Траектории трассирующих пуль, летящих со всех сторон, создавали светящийся купол под небом. Это казалось бы красиво, если б не было так страшно.
Немцы в эту первую ночь спускали осветительные ракеты. Они долго держались в воздухе, и было очень светло, и немцам хорошо были видны объекты, которые они хотели бомбить. Но и их самолеты были видны нашим зенитчикам. В эту ночь было сбито много немецких самолетов”.

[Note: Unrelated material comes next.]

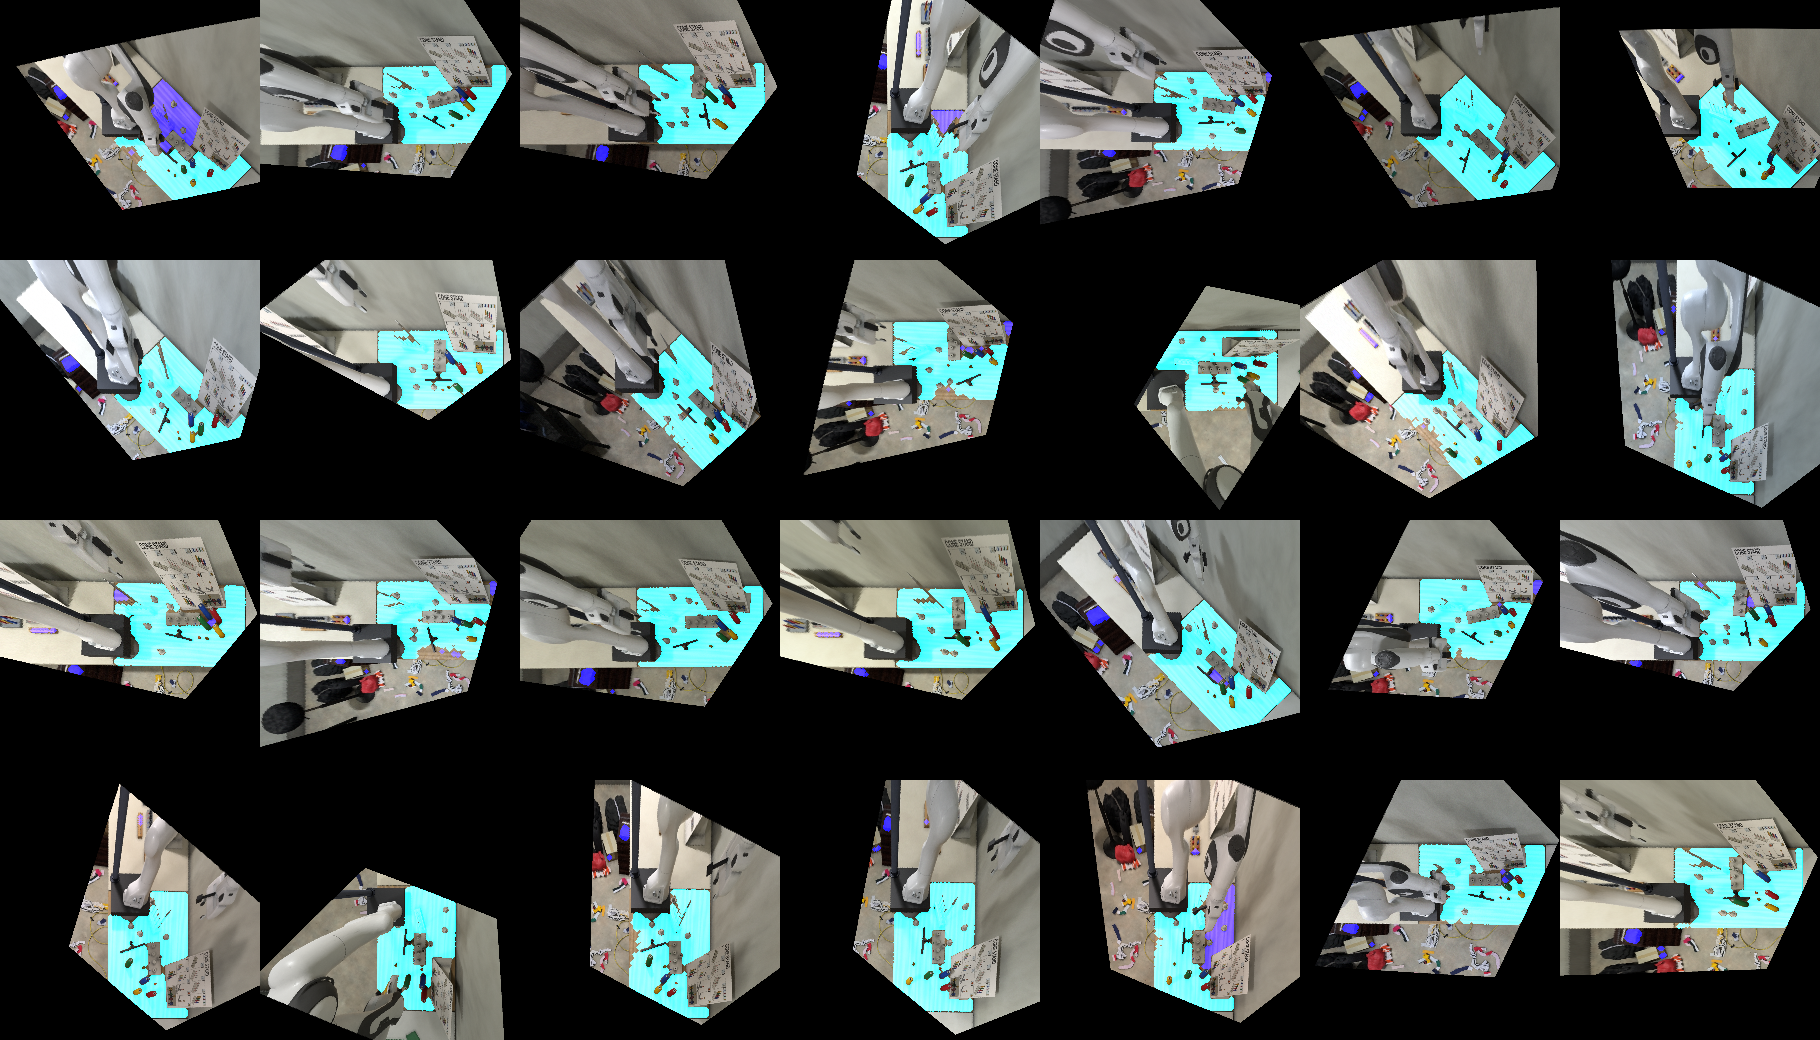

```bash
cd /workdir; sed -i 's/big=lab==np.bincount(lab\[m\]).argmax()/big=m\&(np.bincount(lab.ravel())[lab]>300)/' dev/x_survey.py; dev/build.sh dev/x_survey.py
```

После этого бомбы сыпались на столицу почти еженощно. Во время воздушной тревоги одни торопились скрыться в бомбоубежищах, другие лезли на крыши домов, чтобы в случае попадания “зажигалки” обезвредить ее, сбросив в специально установленный на чердаке ящик с песком.
Я мало что понимал, но бомбежки боялся. Помню, как мы бежали с Майей под вой сирены прятаться в убежище около Большого театра. Она держала меня за ручку и спрашивала: “Ты не боишься?” На что я отвечал: “Совсем не боюсь, вот только бородочка трясется…”
Во время третьей бомбежки Москвы, как я уже писал, погиб мой дядя Нуля, Эммануил Мессерер. Это случилось в ночь на 24 июля 1941 года. Проводив с Павелецкого вокзала в эвакуацию в Кинель-Черкассы под Куйбышевом своего семидесятичетырехлетнего отца, жену и сына, он вернулся домой на Садовую-Кудринскую. Когда началась бомбежка, Нуля бросился с товарищами на крышу гасить “зажигалки”. Его последними словами были: “Эту войну нам не пережить”. Так оно и случилось. На дом упала фугасная бомба, превратив его в развалины. От всего дома остались стена и комната, в которой жил Нуля с семьей. Уцелел даже рояль “Бехштейн”, приобретенный в рассрочку. От осколков его закрыла дверь, прилетевшая во время взрыва из коридора.
В силу детского возраста я не мог тогда оценить весь ужас происходящего, да и многому не был свидетелем, поэтому снова обращусь к дневникам дяди Нодика.
Из неопубликованных воспоминаний Александра Михайловича Мессерера:
“Мы с Асафом и рабочими раскапывали завалы. Откопали много трупов. Один запомнился на всю жизнь – у него череп был расколот пополам, как арбуз.
Наконец, на третий день, среди мелких камней появилась кисть руки. Я узнал руку Нули. Я ее очень хорошо знал, она похожа на мою. Стал разгребать и откопал руку до локтя. Я поднял ее. Больше я ничего не мог делать. Дальше стали разгребать рабочие.
Быстро откопали все тело Нули. Узнать его было невозможно. Костюм – его. Во внутреннем кармане пиджака – его паспорт. Тело отнесли в стоявшую все эти дни машину для перевозки больных. Оторванную руку я нес отдельно. Нуле было тридцать лет”.